На вопрос "Что так?" постарался ответить понятно и как можно короче:
- Развал. Подготовка запасников - из рук вон. Инспекция как снег на голову...
Не оправдывается, обид не высказывает, думает Пятницкий, уже хорошо. Все же не удержался, спросил жестко:
- Сенокос вам тоже припомнили?
Вот оно что!.. Не забываешь, меня виноватым видишь? А думал ли ты над тем, Пятницкий, что я не мог иначе? Может, себя надо было подставить, прикрыть тебя, взводного? Кому это нужно? Учебной дивизии? Для нее Пятницкий - дешевле и безболезненней. Это и наверху понимали.
Богатырев сухо вытолкнул фразу:
- За то мне выговор по партийной линии, а за это...- дернул плечом, обращая внимание на погон,- а за это - вот...
Выговор... Пятницкий сдавил зубы, посмотрел исподлобья. Вам выговор, а меня из комсомола поперли, военному трибуналу предали. Помню вашу речь зажигательную: "Пусть каждый извлечет урок". А в чем он, урок, так и не понял никто. Вы сами-то поняли, товарищ Богатырев? Почему не извлекли? Теперь вот сюда, мне в подчинение. Не терзает вас? Считали, что человек пень придорожный, можно и скоблянуть походя тележной осью, ободрать до сердцевины? Может, и сейчас так считаете? Выкиньте мысли о подлой вседозволенности. Не позволю, Богатырев, ни одной душе не позволю! Опасно такое, можно и ось обломать. Вон, обломали вроде...

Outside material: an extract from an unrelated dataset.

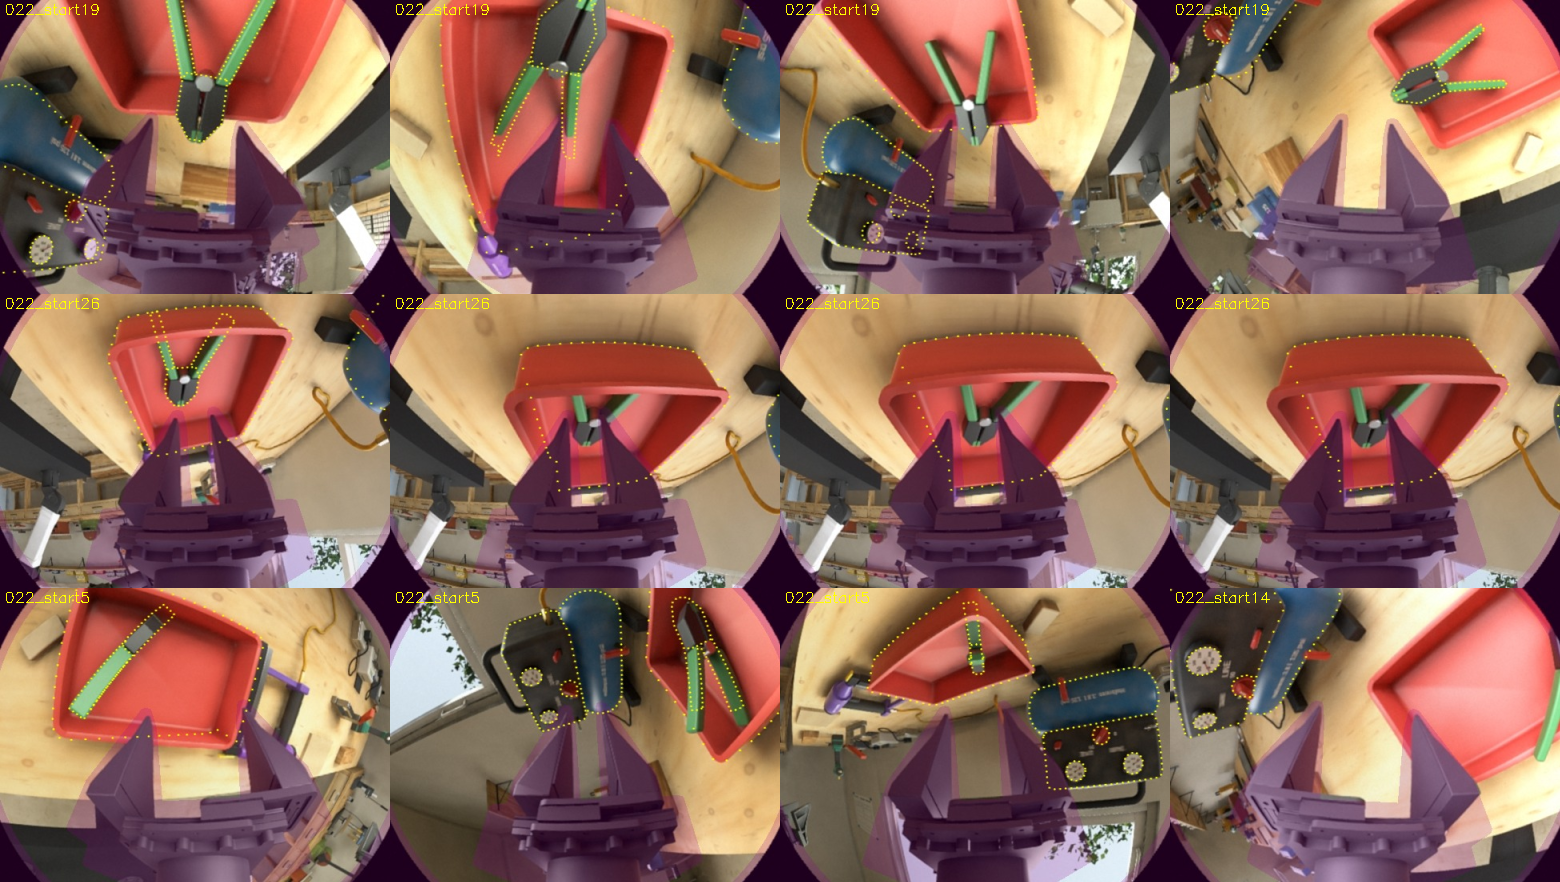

Возбужденный этими мыслями, Пятницкий потер рукой лоб, прислонился к опорному шесту палатки, глухо, с нажимом спросил:
- Слишком строго с вами? Так считаете? Я другого мнения, Спартак Аркадьевич. Если учесть кое-какие мерзости личного плана, то...
Не возразил, не возмутился Богатырев, промолчал, только чуть дернул носом да кровь ко лбу и вискам прихлынула.
Пятницкий пожевал губы, охладил назревающий гнев, твердо, ребром прижал ладонь к столешнице:
- Точка на этом, Спартак Аркадьевич! - Все же, вглядываясь в лицо Богатырева, спросил вызывающе: - Со мной будете работать или?.. Нет-нет, я не настаиваю, просто до конца хочу ясного. Так как?
Богатырев, чтобы не походить на вытянувшегося в строевой стойке солдата, все время искал отвлекающее занятие: переложил бумаги на столе, даже прошелся взад-вперед. При вопросе "Так как?" стал через голову снимать ремешок планшетки. Повесил на гвоздь - под фуражку Пятницкого, ответил замедленно:
- Переиначивать поздно. И не вижу особой надобности.
Смиряясь, Пятницкий сказал:
- Мне тоже так кажется.
Пора бы о деле поговорить, времени в обрез, но встреча с Богатыревым воскресила из прошлого не только плохое.
...Прогретая под солнцем пыльная дорога по берегу Клязьмы... Упор, идущий в ровном и твердом галопе... Неухоженные избы деревни... Колодезный журавль... Прощание с Настенькой...
Вглядываясь в картины недавнего, занятый думами, долго молчал.